GRACE: A Dynamic Coreset Selection Framework for Large Language Model Optimization
Summary: arXiv:2604.11810v1 Announce Type: cross
Abstract
Large Language Models (LLMs) have demonstrated remarkable capabilities in natural language understanding and generation. However, their immense number of parameters and complex transformer-based architectures result in significant resource demands and computational complexity during training, making it challenging to optimize them efficiently on large datasets.
To reduce training costs while preserving performance, researchers have investigated coreset selection techniques, which aim to identify small, representative subsets of the entire training dataset to accelerate LLM training. However, existing coreset selection methods fail to adapt to the dynamic nature of LLM training and often struggle with scalability for models of this size.
Introducing GRACE
To address these limitations, we propose a graph-guided adaptive and dynamic coreset selection framework for LLMs, namely GRACE. GRACE dynamically constructs and updates coresets by combining representation diversity with gradient-based importance metrics, ensuring both informativeness and efficiency.
Key Features of GRACE
- Dynamic Coreset Construction: GRACE constructs coresets that evolve in response to changing training conditions, maintaining optimal representation of the dataset.

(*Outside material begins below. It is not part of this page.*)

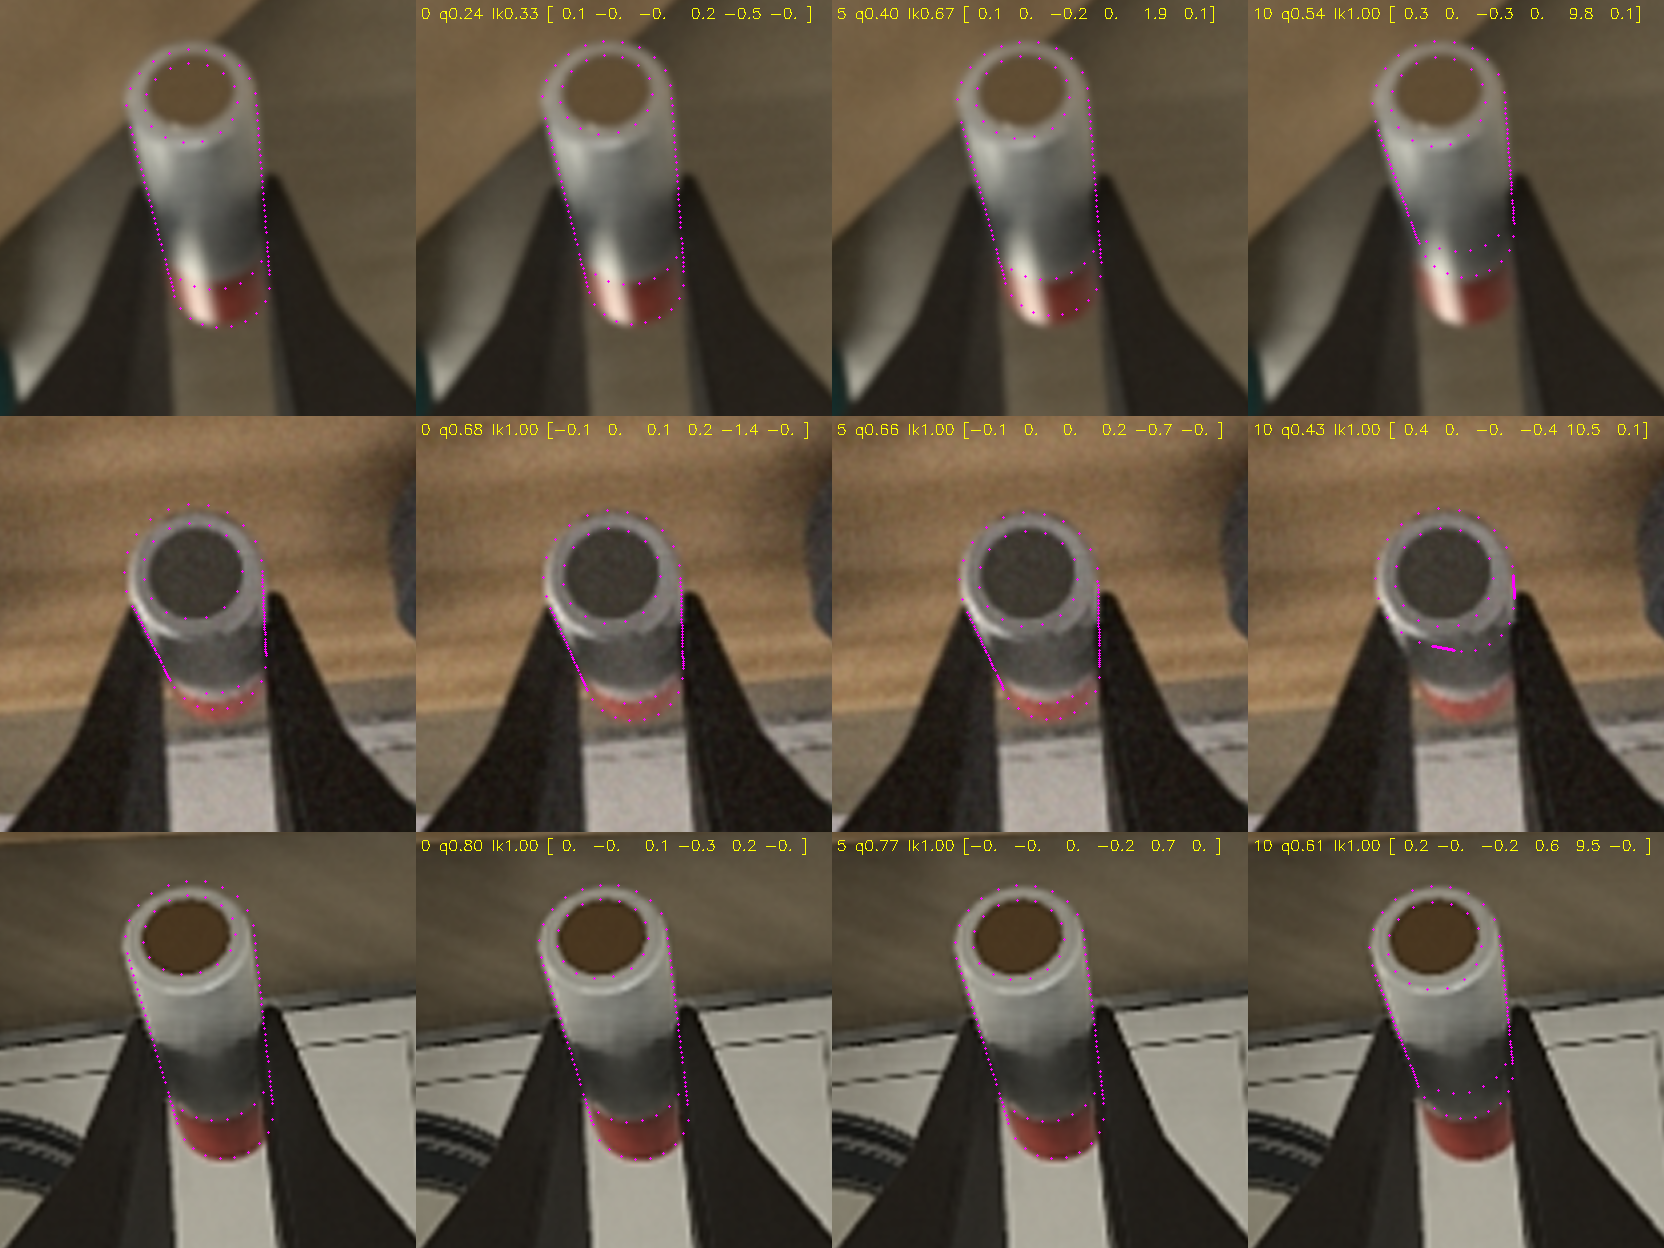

- Combination of Metrics: By leveraging representation diversity alongside gradient-based importance metrics, GRACE ensures that the selected coresets are both informative and efficient.
- $k$-NN Graph-Based Propagation: To mitigate the computational cost of frequent updates, GRACE employs a $k$-nearest neighbors graph-based mechanism, which helps in selectively updating scores and embeddings.
- Adaptation to Training Dynamics: The framework is capable of adapting to the evolving dynamics of training, allowing it to remain effective even for large-scale models.
Experimental Validation
Extensive experiments conducted across three benchmarks demonstrate that GRACE significantly improves training efficiency and downstream performance across diverse LLMs and tasks. The results indicate that GRACE not only reduces resource demands but also maintains or enhances the performance of the models trained with this framework.
Conclusion
The emergence of GRACE represents a significant advancement in the field of large language model optimization. By effectively addressing the challenges associated with traditional coreset selection methods, GRACE provides a robust solution for enhancing the efficiency of LLM training. Future research will focus on refining the framework and exploring its applications across various domains in natural language processing.